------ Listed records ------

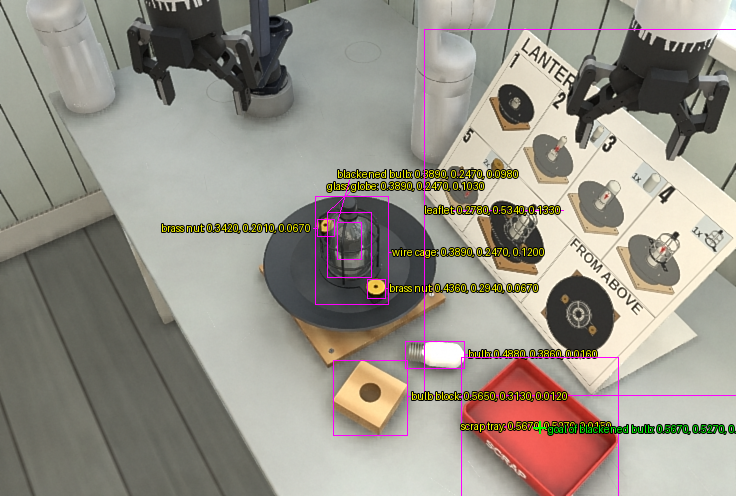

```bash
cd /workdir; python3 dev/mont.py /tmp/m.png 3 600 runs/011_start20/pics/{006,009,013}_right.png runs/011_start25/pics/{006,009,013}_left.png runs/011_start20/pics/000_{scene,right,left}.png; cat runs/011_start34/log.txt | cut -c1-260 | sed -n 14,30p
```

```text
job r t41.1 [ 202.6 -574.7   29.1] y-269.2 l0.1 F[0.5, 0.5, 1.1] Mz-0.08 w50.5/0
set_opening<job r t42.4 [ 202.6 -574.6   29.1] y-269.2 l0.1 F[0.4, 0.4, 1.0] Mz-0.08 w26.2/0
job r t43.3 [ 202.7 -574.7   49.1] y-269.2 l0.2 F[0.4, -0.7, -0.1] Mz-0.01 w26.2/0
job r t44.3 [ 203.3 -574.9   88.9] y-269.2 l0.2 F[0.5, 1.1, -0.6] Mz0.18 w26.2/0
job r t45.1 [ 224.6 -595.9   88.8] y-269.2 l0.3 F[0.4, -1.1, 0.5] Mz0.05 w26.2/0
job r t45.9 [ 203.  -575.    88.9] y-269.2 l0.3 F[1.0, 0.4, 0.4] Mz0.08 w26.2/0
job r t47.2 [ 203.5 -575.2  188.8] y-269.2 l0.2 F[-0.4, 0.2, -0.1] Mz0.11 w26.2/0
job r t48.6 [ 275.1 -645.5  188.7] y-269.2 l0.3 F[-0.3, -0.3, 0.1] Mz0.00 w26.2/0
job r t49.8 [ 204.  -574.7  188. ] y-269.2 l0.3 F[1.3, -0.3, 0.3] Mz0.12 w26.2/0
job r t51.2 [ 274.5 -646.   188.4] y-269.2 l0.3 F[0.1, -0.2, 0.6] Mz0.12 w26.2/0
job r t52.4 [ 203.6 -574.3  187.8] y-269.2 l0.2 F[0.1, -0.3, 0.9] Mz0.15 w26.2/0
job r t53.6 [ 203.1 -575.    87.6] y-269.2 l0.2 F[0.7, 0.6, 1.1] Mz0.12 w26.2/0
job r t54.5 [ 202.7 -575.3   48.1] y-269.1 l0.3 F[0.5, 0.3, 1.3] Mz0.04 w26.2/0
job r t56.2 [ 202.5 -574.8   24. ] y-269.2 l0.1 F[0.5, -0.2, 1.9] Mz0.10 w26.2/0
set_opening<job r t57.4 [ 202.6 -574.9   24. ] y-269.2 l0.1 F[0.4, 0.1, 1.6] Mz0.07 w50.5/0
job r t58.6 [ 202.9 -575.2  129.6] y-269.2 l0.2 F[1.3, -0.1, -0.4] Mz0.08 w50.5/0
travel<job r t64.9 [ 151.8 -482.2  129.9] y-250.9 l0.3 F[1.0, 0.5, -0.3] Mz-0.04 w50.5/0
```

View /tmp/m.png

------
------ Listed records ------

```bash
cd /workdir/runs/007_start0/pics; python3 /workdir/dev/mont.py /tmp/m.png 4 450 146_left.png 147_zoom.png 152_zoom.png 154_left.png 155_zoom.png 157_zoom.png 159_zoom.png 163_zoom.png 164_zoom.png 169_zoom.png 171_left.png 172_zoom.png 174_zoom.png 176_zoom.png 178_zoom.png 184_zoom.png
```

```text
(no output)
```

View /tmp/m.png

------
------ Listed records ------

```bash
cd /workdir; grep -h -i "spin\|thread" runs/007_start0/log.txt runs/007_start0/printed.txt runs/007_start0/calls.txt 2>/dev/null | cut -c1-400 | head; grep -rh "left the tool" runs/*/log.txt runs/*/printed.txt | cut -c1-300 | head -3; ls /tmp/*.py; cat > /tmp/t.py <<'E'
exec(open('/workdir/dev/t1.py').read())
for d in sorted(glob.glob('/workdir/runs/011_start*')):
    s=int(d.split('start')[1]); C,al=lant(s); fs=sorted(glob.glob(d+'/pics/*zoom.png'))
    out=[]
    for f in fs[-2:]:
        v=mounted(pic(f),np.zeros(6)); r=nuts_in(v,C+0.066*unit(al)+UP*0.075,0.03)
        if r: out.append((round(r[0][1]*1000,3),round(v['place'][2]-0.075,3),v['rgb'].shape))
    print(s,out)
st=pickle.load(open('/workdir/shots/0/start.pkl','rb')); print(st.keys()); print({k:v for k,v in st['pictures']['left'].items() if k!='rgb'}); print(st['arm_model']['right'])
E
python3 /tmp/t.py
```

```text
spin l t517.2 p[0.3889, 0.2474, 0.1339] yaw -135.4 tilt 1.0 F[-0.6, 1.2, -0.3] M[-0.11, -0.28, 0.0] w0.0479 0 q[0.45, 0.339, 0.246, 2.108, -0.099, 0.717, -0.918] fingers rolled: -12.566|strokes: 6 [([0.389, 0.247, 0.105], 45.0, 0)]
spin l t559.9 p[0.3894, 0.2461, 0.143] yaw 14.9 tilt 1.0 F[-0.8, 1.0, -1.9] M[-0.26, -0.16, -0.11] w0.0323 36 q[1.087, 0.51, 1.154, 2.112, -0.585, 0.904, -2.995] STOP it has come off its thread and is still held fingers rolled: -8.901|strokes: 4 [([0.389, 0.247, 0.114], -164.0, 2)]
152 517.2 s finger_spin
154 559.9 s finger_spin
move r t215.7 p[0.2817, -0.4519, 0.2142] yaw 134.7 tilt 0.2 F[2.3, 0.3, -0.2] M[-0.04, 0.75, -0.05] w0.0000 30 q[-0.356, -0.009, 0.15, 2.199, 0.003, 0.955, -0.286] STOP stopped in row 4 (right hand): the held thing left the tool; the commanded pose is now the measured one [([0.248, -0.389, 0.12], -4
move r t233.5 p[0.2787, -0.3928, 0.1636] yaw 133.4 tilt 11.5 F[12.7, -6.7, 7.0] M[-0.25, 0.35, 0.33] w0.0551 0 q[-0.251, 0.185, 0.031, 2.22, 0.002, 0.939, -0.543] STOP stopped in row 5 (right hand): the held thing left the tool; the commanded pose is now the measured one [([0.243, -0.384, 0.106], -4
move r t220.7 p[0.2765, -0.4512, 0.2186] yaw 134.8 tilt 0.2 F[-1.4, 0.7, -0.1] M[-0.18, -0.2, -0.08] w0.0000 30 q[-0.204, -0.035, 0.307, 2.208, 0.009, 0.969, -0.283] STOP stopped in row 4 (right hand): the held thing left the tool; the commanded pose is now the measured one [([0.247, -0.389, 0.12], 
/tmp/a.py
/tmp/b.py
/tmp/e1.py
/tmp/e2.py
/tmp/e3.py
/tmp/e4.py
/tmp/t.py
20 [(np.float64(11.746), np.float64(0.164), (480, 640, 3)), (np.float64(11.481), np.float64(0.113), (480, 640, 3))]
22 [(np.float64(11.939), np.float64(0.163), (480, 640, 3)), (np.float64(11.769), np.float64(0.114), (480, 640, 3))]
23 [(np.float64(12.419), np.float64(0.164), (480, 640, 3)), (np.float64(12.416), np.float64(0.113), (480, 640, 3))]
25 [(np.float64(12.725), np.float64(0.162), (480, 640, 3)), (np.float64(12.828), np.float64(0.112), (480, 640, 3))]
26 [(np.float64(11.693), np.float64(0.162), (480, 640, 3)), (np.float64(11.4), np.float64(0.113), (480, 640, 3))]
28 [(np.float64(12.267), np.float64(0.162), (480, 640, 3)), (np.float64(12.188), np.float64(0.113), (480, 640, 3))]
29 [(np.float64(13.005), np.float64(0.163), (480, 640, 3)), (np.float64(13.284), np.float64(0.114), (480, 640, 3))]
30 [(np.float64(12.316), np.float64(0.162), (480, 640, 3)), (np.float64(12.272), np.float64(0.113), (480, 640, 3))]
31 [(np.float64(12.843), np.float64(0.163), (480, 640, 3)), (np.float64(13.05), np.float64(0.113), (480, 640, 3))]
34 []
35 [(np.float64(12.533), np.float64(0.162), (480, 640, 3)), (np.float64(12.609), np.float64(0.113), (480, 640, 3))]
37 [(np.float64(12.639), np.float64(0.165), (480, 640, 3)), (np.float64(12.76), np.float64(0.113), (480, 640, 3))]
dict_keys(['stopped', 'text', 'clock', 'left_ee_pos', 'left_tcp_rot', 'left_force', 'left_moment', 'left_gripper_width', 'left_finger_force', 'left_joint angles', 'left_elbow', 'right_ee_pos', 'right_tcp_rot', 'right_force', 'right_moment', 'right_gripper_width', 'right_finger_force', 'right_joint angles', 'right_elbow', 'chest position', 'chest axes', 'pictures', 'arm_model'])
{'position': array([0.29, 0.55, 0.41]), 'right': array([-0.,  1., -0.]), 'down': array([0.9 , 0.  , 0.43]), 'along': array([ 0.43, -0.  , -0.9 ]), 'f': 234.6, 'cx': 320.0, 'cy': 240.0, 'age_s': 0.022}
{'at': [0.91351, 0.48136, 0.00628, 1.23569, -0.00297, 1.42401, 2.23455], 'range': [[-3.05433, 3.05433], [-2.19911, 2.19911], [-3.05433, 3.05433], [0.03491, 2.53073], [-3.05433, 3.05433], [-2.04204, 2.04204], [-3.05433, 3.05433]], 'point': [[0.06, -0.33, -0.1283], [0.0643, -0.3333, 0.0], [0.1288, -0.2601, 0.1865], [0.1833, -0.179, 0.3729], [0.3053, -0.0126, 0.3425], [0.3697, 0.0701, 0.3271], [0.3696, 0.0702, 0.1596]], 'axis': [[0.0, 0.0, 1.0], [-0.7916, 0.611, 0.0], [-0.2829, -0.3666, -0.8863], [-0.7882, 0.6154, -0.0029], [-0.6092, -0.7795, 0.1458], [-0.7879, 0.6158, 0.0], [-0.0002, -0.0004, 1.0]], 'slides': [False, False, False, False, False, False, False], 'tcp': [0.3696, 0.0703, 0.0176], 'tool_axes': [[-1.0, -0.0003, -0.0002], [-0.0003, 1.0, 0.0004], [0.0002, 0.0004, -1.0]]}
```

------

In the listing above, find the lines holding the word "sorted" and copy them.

for d in sorted(glob.glob('/workdir/runs/011_start*')):
    s=int(d.split('start')[1]); C,al=lant(s); fs=sorted(glob.glob(d+'/pics/*zoom.png'))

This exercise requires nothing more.